By AMERICAN HEART ASSOCIATION NEWS
Hispanics/Latinos are rarely aware of a heart-pumping problem in which they suffer at higher rates, according to new research in the American Heart Association’s journal Circulation: Heart Failure.
In the Echocardiographic Study of Hispanics/Latinos, known as ECHO-SOL, about half of the 1,818 middle-aged and older Hispanics/Latinos had cardiac dysfunction. Yet, fewer than one in 20 knew they had it.
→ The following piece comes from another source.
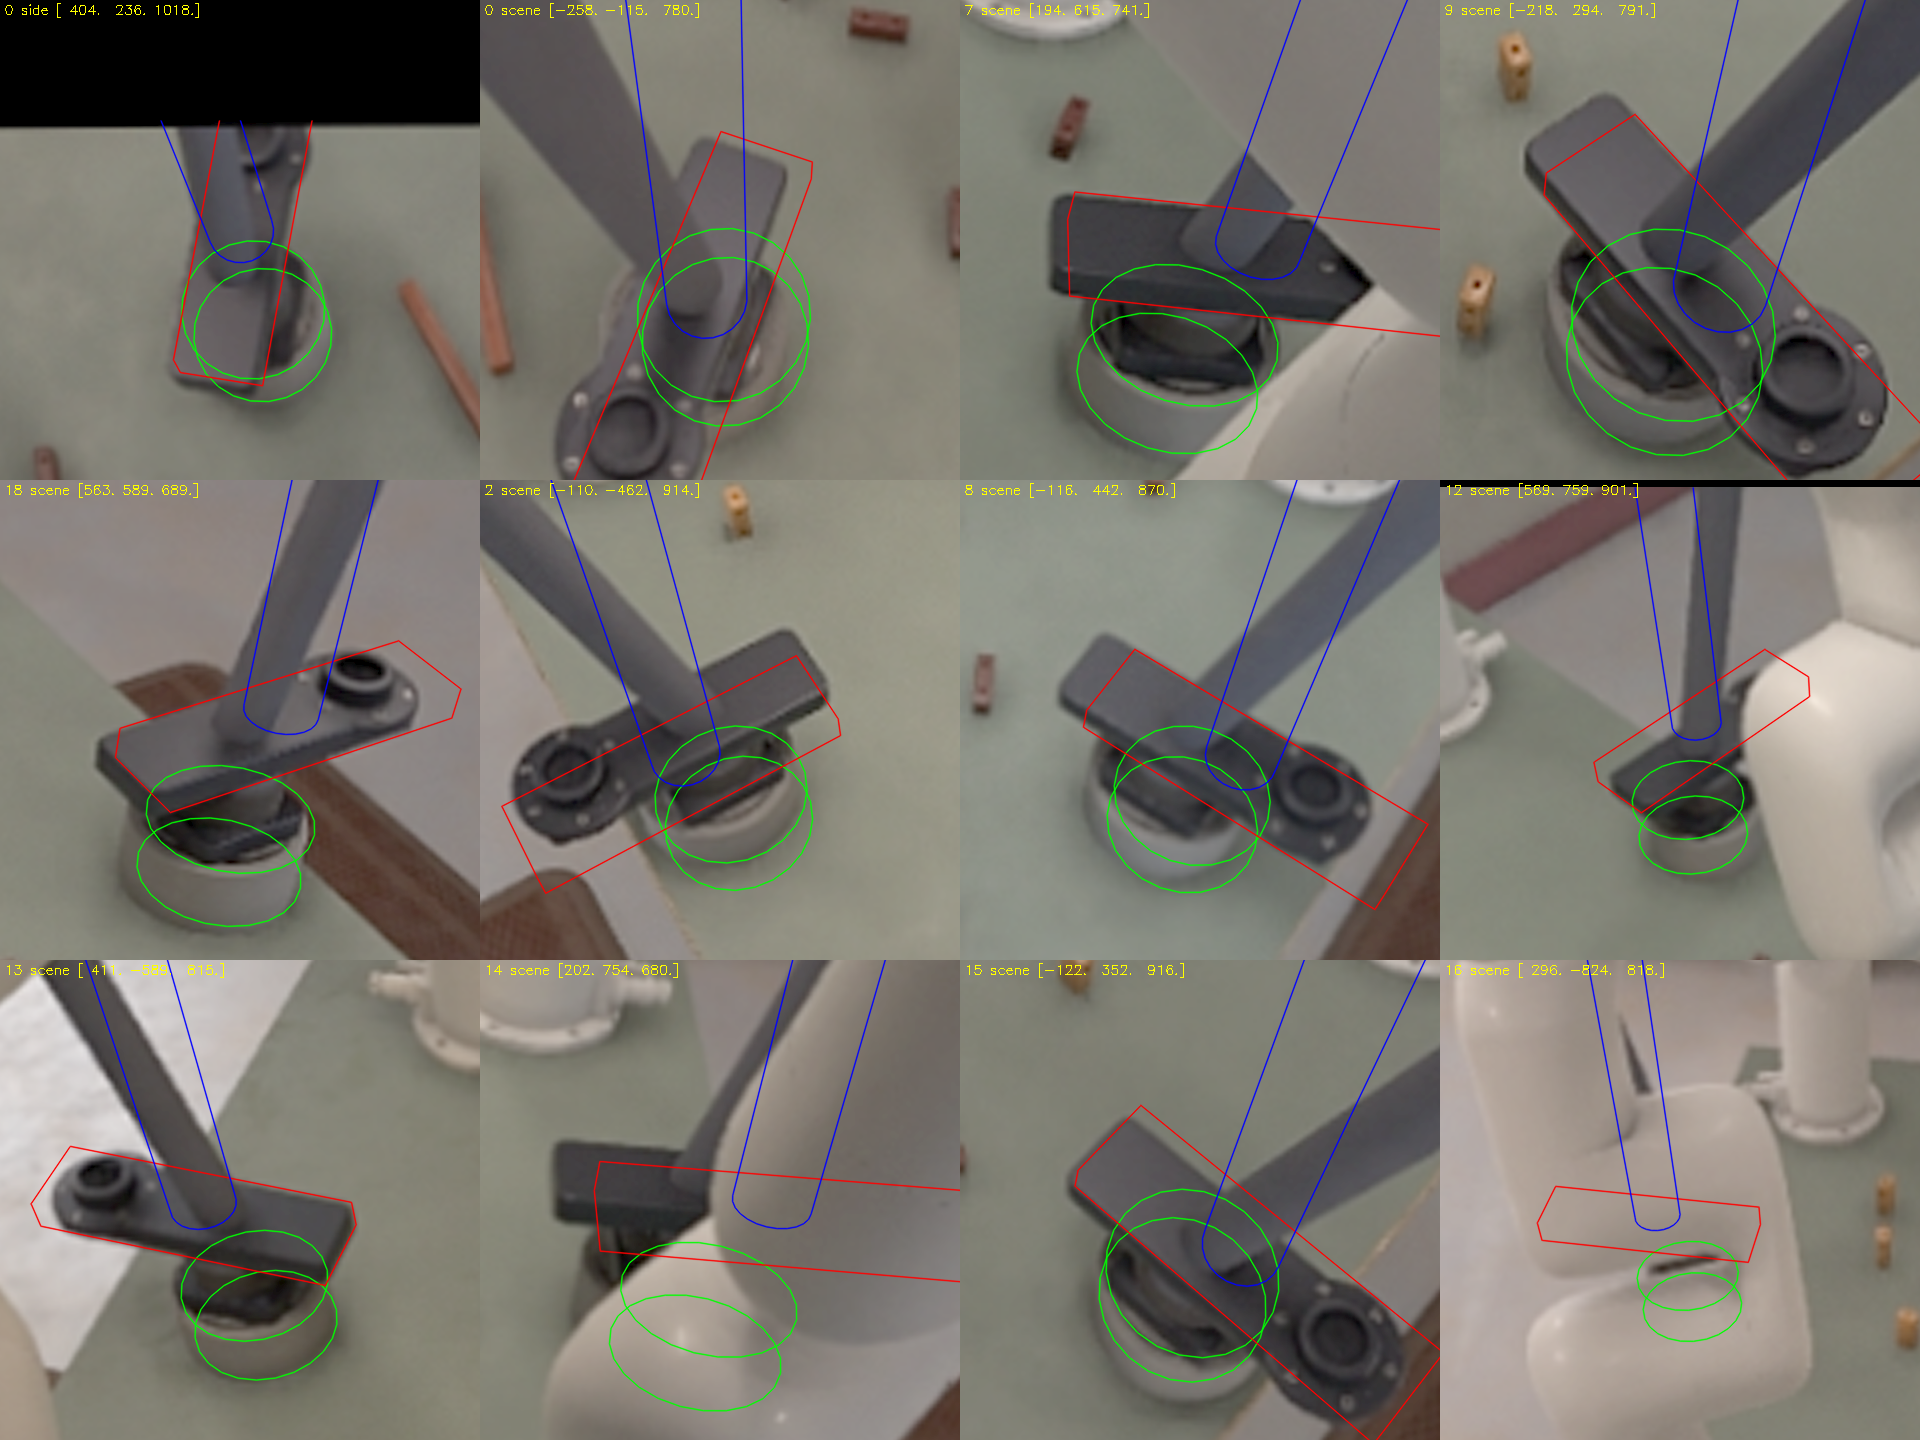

Cardiac dysfunction is serious because it can develop into heart failure, a chronic disease in which the heart pumps less blood than the body needs to remain healthy.
“The perception has been that Hispanics/Latinos are a low-risk group for cardiac dysfunction, but that is not true,” said Carlos Rodriguez, M.D., M.P.H., study senior author and associate professor of medicine and epidemiology at Wake Forest Baptist Medical Center in Winston-Salem, North Carolina.
Researchers used ultrasound images of the heart to identify cardiac dysfunction in people ages 45-74 living in the Bronx, Chicago, Miami and San Diego. Among those with high rates of risk factors for cardiac dysfunction:
- Half were obese;
- Half had high blood pressure;
- Two-thirds had diabetes;
- Two-thirds reported low levels of physical activity;
- One-fifth were smokers.
These risk factors, along with heart attack, are the same risk factors for progression of cardiac dysfunction to heart failure.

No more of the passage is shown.